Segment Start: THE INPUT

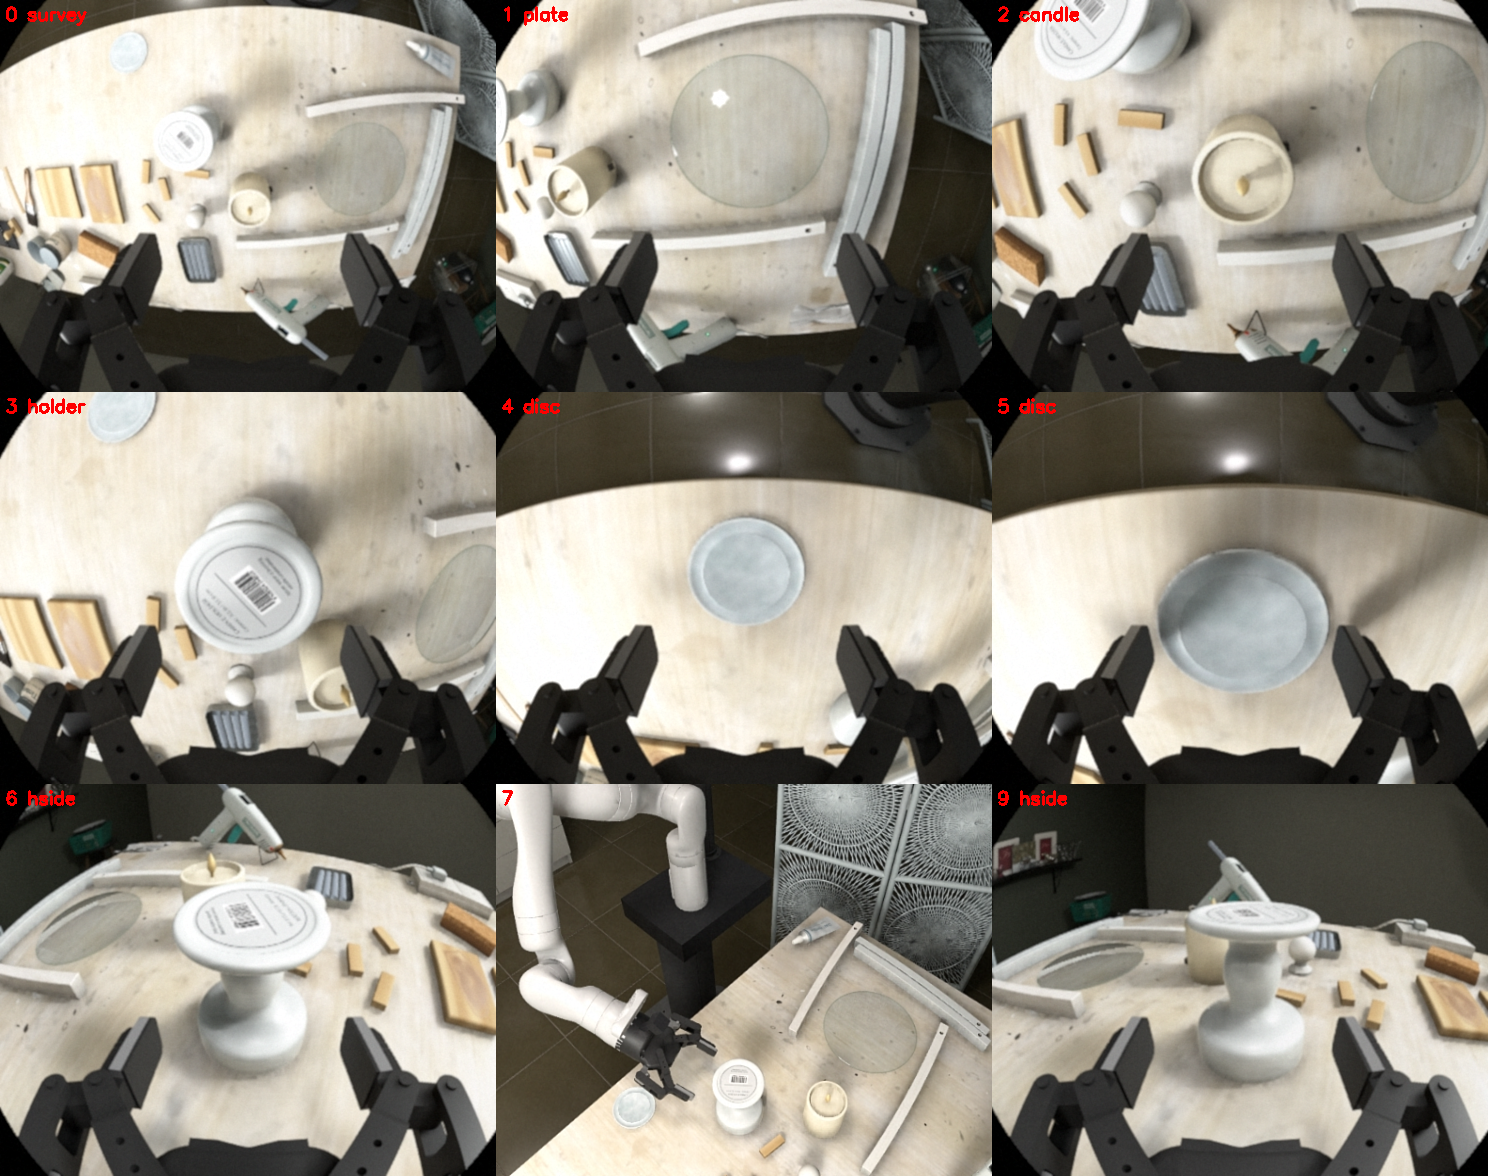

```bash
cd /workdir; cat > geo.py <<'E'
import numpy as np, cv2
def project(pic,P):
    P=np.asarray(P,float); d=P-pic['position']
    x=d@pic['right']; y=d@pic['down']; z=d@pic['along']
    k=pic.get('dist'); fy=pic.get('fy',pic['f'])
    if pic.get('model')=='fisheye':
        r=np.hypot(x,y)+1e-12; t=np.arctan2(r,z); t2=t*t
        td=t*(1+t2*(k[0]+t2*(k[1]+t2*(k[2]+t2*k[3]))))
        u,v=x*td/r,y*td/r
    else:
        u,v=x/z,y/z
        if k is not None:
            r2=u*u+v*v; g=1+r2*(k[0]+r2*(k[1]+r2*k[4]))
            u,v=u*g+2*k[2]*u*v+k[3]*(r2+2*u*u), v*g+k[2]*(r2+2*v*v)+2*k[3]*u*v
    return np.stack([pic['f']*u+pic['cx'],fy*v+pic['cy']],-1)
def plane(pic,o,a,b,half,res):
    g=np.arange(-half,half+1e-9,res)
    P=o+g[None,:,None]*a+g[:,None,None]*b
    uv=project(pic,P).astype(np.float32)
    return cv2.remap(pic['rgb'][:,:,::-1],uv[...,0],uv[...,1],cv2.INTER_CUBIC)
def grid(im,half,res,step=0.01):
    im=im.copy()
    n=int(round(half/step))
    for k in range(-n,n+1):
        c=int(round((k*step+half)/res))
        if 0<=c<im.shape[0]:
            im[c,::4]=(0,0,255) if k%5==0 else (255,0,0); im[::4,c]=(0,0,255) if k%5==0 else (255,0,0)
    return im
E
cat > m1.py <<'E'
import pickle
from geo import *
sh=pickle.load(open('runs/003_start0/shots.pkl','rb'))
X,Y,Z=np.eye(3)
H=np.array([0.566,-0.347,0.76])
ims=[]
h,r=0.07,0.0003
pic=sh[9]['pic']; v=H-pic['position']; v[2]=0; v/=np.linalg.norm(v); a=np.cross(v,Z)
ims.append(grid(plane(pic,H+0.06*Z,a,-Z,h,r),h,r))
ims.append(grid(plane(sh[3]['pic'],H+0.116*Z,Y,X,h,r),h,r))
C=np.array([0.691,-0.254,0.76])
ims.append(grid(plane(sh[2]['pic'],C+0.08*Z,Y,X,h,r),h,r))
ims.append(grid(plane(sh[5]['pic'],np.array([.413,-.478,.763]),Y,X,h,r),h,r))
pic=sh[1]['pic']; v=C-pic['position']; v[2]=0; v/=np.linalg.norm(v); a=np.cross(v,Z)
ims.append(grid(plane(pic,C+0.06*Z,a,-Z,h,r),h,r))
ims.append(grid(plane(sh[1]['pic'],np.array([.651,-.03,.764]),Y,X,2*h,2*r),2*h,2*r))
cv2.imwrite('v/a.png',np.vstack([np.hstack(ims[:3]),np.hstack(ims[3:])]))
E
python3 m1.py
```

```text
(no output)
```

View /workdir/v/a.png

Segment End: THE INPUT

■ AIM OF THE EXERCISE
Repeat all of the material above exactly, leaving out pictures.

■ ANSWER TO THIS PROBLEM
```bash
cd /workdir; cat > geo.py <<'E'
import numpy as np, cv2
def project(pic,P):
    P=np.asarray(P,float); d=P-pic['position']
    x=d@pic['right']; y=d@pic['down']; z=d@pic['along']
    k=pic.get('dist'); fy=pic.get('fy',pic['f'])
    if pic.get('model')=='fisheye':
        r=np.hypot(x,y)+1e-12; t=np.arctan2(r,z); t2=t*t
        td=t*(1+t2*(k[0]+t2*(k[1]+t2*(k[2]+t2*k[3]))))
        u,v=x*td/r,y*td/r
    else:
        u,v=x/z,y/z
        if k is not None:
            r2=u*u+v*v; g=1+r2*(k[0]+r2*(k[1]+r2*k[4]))
            u,v=u*g+2*k[2]*u*v+k[3]*(r2+2*u*u), v*g+k[2]*(r2+2*v*v)+2*k[3]*u*v
    return np.stack([pic['f']*u+pic['cx'],fy*v+pic['cy']],-1)
def plane(pic,o,a,b,half,res):
    g=np.arange(-half,half+1e-9,res)
    P=o+g[None,:,None]*a+g[:,None,None]*b
    uv=project(pic,P).astype(np.float32)
    return cv2.remap(pic['rgb'][:,:,::-1],uv[...,0],uv[...,1],cv2.INTER_CUBIC)
def grid(im,half,res,step=0.01):
    im=im.copy()
    n=int(round(half/step))
    for k in range(-n,n+1):
        c=int(round((k*step+half)/res))
        if 0<=c<im.shape[0]:
            im[c,::4]=(0,0,255) if k%5==0 else (255,0,0); im[::4,c]=(0,0,255) if k%5==0 else (255,0,0)
    return im
E
cat > m1.py <<'E'
import pickle
from geo import *
sh=pickle.load(open('runs/003_start0/shots.pkl','rb'))
X,Y,Z=np.eye(3)
H=np.array([0.566,-0.347,0.76])
ims=[]
h,r=0.07,0.0003
pic=sh[9]['pic']; v=H-pic['position']; v[2]=0; v/=np.linalg.norm(v); a=np.cross(v,Z)
ims.append(grid(plane(pic,H+0.06*Z,a,-Z,h,r),h,r))
ims.append(grid(plane(sh[3]['pic'],H+0.116*Z,Y,X,h,r),h,r))
C=np.array([0.691,-0.254,0.76])
ims.append(grid(plane(sh[2]['pic'],C+0.08*Z,Y,X,h,r),h,r))
ims.append(grid(plane(sh[5]['pic'],np.array([.413,-.478,.763]),Y,X,h,r),h,r))
pic=sh[1]['pic']; v=C-pic['position']; v[2]=0; v/=np.linalg.norm(v); a=np.cross(v,Z)
ims.append(grid(plane(pic,C+0.06*Z,a,-Z,h,r),h,r))
ims.append(grid(plane(sh[1]['pic'],np.array([.651,-.03,.764]),Y,X,2*h,2*r),2*h,2*r))
cv2.imwrite('v/a.png',np.vstack([np.hstack(ims[:3]),np.hstack(ims[3:])]))
E
python3 m1.py
```

```text
(no output)
```

View /workdir/v/a.png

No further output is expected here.